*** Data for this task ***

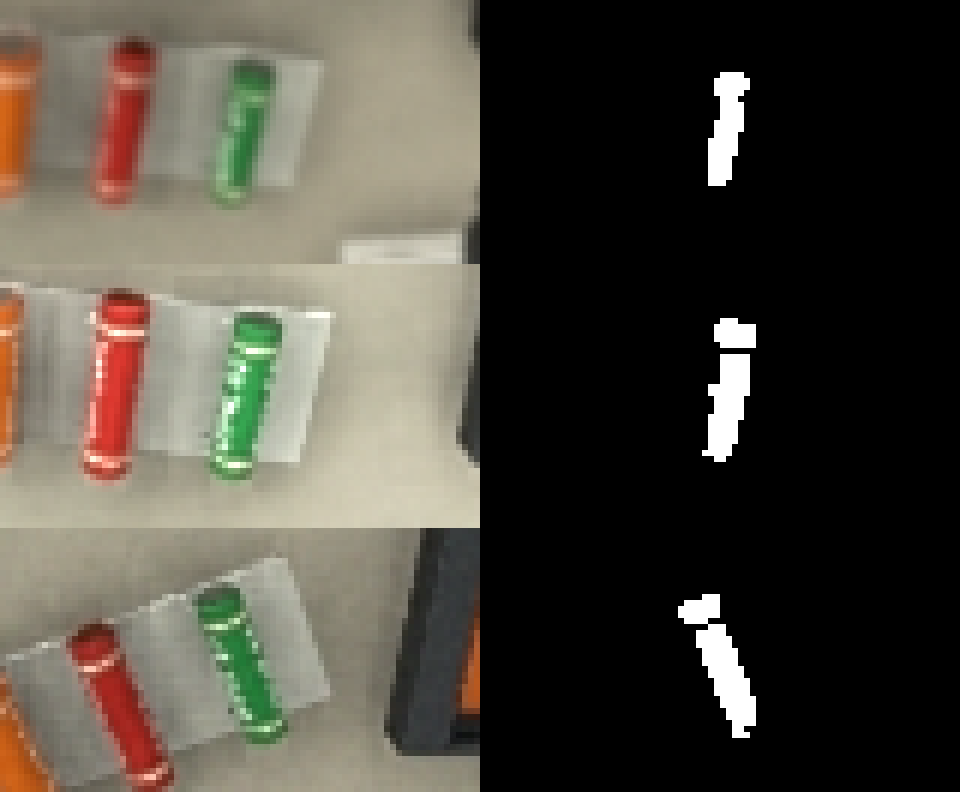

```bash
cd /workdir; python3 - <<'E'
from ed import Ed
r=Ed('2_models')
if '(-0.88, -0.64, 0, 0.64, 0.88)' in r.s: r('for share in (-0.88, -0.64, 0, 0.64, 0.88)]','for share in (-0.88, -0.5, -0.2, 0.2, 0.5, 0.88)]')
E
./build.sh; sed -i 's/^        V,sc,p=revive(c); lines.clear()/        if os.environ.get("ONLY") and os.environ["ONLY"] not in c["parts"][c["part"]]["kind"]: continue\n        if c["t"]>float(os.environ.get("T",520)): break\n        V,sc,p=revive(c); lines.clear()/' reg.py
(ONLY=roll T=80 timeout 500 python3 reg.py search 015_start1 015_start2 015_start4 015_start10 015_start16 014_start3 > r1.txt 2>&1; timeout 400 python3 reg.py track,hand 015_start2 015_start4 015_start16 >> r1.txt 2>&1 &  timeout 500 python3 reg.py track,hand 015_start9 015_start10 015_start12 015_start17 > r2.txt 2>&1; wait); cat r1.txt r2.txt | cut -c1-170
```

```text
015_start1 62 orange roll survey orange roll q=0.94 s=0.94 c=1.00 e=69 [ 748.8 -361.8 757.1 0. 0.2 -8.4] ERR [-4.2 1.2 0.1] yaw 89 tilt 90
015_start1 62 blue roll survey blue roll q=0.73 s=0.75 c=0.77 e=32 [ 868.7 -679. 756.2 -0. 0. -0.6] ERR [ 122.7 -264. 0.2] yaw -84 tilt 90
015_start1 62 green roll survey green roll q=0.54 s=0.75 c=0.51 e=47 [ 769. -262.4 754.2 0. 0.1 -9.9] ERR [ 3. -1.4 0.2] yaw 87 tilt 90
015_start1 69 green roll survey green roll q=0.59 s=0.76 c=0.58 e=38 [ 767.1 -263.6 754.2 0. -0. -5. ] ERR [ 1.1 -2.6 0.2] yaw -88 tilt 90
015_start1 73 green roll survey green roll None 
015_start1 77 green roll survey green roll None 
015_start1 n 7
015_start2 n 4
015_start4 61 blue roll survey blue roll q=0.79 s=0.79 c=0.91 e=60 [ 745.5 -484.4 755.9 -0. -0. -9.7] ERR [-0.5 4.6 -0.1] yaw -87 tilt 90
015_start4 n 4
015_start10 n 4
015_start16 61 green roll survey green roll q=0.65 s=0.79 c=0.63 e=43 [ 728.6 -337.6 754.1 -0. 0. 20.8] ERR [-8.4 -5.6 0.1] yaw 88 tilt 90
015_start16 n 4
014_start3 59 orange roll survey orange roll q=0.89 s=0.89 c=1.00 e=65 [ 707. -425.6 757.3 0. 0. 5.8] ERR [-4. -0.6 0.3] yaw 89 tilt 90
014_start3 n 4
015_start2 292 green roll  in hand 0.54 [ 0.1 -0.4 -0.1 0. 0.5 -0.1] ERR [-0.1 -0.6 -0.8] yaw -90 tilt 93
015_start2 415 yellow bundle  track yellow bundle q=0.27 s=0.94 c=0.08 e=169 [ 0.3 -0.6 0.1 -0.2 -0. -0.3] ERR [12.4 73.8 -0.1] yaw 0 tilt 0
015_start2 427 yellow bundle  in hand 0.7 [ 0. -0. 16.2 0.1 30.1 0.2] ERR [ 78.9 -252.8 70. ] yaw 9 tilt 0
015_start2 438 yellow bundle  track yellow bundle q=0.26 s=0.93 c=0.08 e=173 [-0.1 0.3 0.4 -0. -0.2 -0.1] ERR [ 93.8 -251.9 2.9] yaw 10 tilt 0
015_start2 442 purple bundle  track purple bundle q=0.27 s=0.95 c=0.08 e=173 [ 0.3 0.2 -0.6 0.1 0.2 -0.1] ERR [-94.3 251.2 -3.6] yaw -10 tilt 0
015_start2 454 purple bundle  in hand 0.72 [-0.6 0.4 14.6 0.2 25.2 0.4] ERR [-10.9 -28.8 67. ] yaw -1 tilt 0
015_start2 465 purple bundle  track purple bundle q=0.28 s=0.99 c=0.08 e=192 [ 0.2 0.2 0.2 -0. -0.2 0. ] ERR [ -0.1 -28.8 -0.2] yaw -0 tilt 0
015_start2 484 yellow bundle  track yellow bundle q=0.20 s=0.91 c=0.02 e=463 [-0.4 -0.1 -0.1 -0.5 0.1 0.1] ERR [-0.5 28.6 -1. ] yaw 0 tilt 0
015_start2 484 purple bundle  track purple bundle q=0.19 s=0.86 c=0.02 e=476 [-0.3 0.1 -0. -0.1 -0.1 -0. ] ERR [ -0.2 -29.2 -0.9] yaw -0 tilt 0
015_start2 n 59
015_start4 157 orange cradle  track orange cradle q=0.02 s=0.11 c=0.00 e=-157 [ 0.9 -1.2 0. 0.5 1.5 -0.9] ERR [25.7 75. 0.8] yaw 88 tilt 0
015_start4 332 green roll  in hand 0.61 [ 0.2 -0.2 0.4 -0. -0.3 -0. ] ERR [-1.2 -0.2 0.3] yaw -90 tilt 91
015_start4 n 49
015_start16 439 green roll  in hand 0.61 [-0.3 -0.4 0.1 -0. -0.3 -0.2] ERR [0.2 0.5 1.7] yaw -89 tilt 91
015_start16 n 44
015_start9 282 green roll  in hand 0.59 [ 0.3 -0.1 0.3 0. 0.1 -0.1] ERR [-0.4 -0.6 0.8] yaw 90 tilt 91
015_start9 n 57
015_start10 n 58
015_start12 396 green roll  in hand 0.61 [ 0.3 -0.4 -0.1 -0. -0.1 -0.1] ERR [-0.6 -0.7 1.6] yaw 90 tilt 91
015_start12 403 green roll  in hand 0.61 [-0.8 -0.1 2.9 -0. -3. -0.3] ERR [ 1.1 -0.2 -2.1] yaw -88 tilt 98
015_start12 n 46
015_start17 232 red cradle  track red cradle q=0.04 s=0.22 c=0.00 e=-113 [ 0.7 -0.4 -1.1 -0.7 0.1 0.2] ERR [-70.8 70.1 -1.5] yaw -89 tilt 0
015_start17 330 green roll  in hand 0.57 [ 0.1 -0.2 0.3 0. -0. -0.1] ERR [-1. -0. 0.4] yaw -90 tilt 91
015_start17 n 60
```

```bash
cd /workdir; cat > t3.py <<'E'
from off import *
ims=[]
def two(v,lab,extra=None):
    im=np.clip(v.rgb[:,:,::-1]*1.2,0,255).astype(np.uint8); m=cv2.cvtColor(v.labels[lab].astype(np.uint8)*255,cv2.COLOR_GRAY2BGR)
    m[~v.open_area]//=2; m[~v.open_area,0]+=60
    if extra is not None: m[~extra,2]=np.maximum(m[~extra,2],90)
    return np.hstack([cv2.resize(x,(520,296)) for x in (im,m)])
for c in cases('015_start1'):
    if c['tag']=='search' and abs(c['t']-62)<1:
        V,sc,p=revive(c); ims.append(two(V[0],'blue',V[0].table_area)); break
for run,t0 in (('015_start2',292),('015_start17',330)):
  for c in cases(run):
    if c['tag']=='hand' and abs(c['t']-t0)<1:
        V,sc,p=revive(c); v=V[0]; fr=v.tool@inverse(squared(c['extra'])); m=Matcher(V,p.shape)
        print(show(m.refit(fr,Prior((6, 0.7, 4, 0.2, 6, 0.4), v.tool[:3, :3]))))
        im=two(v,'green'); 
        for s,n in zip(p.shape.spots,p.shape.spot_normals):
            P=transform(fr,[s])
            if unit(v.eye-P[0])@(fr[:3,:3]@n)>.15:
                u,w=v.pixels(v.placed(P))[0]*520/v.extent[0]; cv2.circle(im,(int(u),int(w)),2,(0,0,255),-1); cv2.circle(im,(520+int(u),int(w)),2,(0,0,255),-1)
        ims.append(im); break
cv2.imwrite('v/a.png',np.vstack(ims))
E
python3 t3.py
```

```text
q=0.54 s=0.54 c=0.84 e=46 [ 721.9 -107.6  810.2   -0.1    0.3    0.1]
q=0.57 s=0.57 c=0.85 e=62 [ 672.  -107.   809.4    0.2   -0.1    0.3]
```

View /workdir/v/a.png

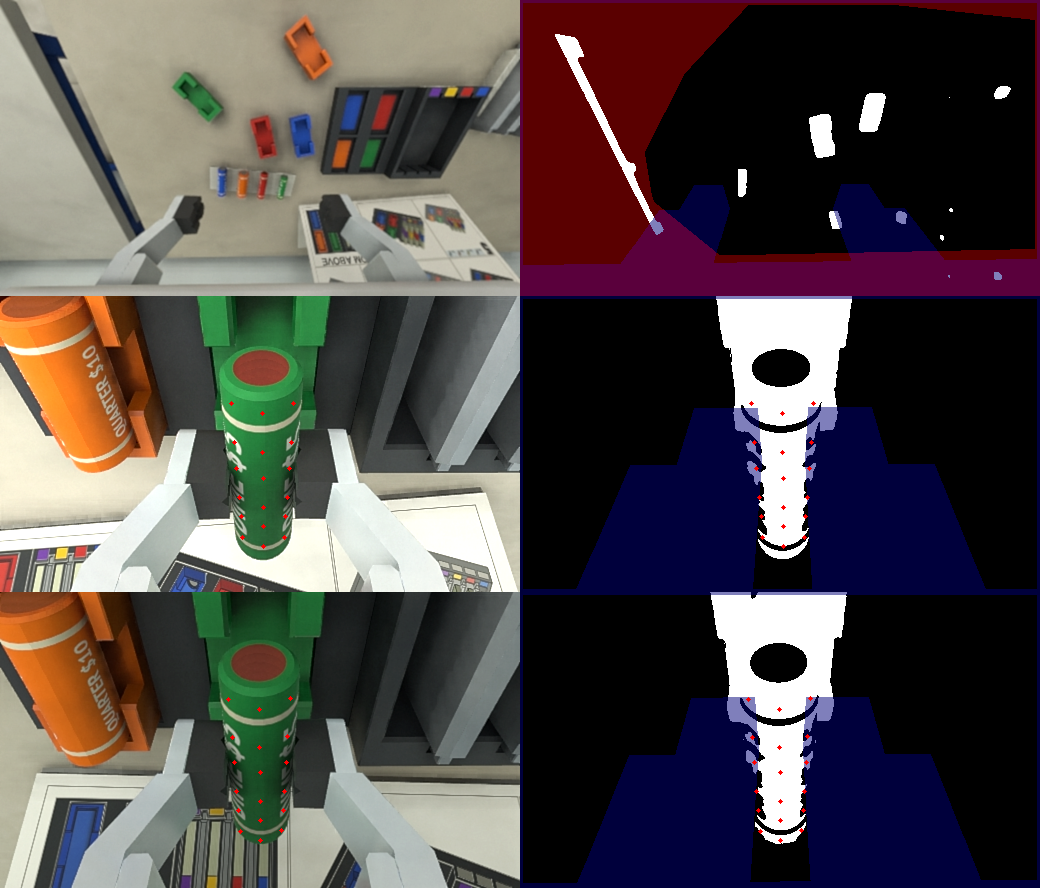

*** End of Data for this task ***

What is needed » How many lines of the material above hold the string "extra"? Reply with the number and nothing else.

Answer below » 3